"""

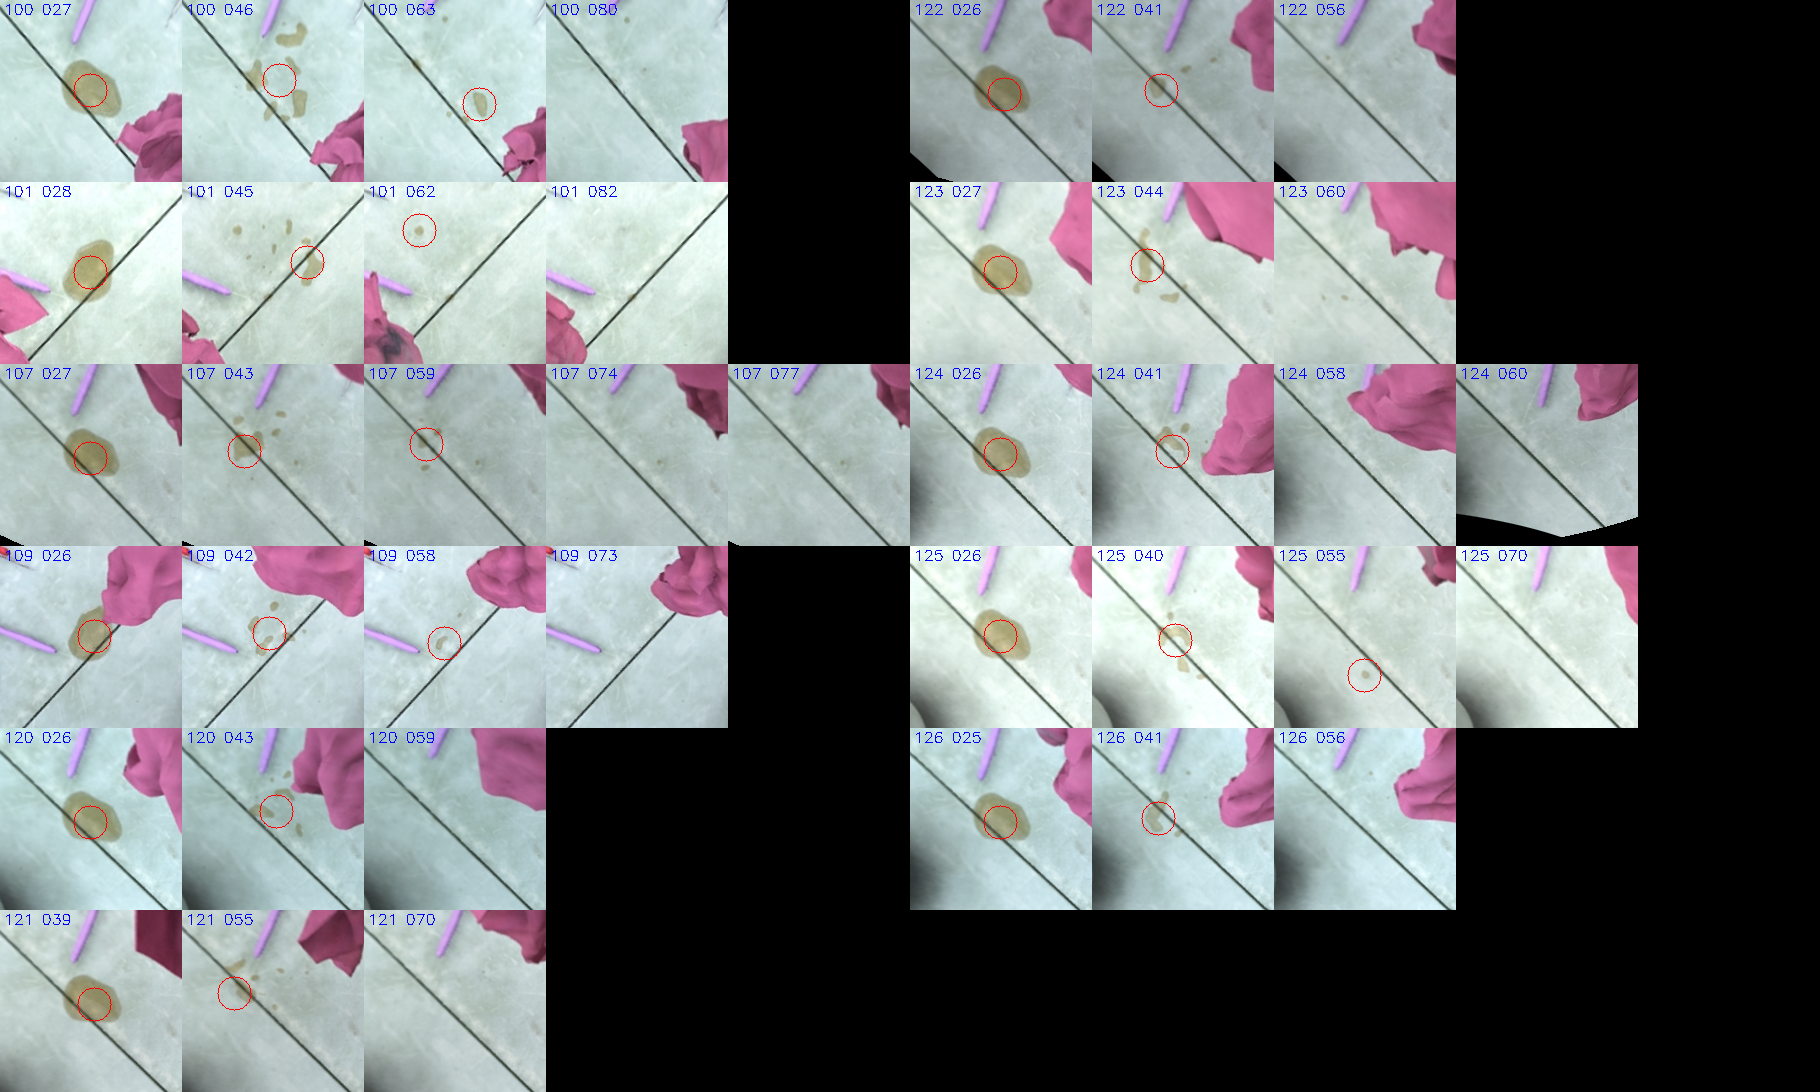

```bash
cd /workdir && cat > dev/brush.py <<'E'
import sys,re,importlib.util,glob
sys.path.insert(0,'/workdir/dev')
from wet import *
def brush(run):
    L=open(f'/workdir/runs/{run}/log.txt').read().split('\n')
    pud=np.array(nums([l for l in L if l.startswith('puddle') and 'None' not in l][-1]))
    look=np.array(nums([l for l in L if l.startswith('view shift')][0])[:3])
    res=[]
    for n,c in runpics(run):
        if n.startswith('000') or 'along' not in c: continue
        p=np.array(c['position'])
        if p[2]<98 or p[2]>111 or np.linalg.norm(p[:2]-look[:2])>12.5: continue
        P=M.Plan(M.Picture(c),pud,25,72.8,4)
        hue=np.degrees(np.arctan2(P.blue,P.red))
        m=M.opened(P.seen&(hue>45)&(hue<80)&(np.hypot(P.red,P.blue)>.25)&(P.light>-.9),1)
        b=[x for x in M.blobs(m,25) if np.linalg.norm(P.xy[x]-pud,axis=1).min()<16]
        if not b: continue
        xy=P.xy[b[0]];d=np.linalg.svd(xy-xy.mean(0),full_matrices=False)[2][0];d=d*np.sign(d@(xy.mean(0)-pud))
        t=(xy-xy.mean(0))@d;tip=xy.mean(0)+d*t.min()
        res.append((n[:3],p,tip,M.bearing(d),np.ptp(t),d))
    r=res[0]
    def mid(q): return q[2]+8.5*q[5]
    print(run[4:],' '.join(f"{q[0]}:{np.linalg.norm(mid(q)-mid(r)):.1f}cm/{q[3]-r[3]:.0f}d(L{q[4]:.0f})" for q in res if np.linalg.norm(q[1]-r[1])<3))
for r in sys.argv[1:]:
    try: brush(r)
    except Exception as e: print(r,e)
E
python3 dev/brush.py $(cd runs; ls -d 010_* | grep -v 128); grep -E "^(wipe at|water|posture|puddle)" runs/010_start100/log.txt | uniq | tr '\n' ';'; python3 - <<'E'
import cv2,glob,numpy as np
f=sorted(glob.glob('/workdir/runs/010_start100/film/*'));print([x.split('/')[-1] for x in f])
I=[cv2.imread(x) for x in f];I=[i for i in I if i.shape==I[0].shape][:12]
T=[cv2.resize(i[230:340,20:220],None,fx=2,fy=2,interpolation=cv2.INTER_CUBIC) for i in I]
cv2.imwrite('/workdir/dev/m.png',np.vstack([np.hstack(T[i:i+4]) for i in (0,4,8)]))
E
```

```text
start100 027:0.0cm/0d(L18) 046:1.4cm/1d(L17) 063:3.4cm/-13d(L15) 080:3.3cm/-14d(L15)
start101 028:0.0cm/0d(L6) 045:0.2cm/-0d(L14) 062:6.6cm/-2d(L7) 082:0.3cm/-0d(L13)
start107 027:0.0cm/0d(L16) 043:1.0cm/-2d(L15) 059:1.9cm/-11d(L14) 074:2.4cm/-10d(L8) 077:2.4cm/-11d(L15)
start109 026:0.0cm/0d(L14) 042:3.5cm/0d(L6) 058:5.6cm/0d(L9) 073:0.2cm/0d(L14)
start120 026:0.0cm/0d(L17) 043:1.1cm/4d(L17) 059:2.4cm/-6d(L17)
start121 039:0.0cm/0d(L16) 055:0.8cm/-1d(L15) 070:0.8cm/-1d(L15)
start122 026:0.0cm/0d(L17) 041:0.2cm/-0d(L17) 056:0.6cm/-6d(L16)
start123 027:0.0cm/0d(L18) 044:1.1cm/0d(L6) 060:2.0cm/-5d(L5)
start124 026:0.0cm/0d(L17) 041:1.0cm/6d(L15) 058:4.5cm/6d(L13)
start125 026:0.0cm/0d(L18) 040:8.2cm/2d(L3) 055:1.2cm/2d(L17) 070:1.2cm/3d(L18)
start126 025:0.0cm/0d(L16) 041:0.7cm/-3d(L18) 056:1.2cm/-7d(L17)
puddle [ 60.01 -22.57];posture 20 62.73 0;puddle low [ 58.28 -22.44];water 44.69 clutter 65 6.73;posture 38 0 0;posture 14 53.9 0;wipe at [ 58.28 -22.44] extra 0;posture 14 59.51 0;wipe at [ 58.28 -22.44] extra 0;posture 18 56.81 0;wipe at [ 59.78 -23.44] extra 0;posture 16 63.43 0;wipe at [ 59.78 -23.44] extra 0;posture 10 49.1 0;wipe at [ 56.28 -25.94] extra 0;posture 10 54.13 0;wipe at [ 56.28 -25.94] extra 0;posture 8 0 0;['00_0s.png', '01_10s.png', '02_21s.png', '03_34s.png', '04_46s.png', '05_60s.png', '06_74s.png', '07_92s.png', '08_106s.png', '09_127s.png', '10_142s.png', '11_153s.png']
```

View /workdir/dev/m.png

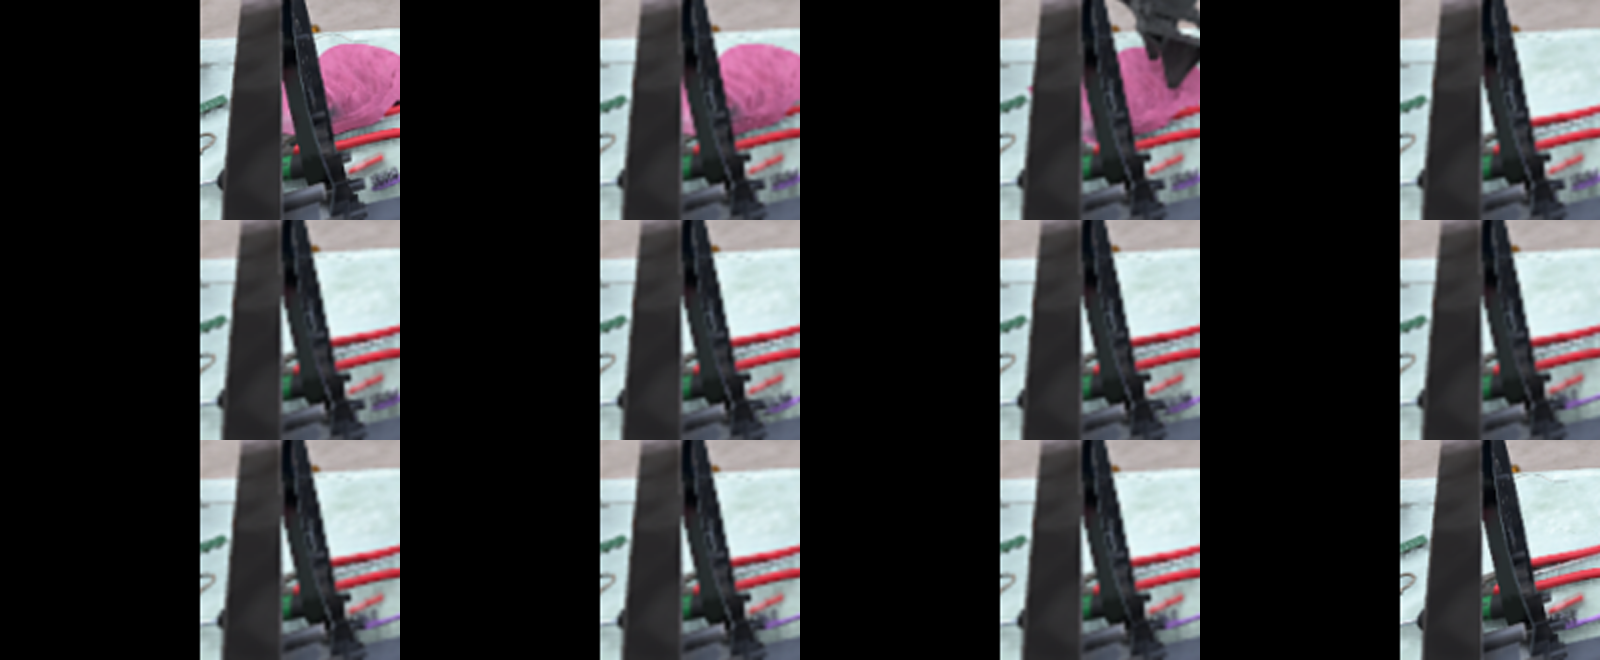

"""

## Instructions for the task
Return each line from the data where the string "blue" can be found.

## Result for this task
        hue=np.degrees(np.arctan2(P.blue,P.red))
        m=M.opened(P.seen&(hue>45)&(hue<80)&(np.hypot(P.red,P.blue)>.25)&(P.light>-.9),1)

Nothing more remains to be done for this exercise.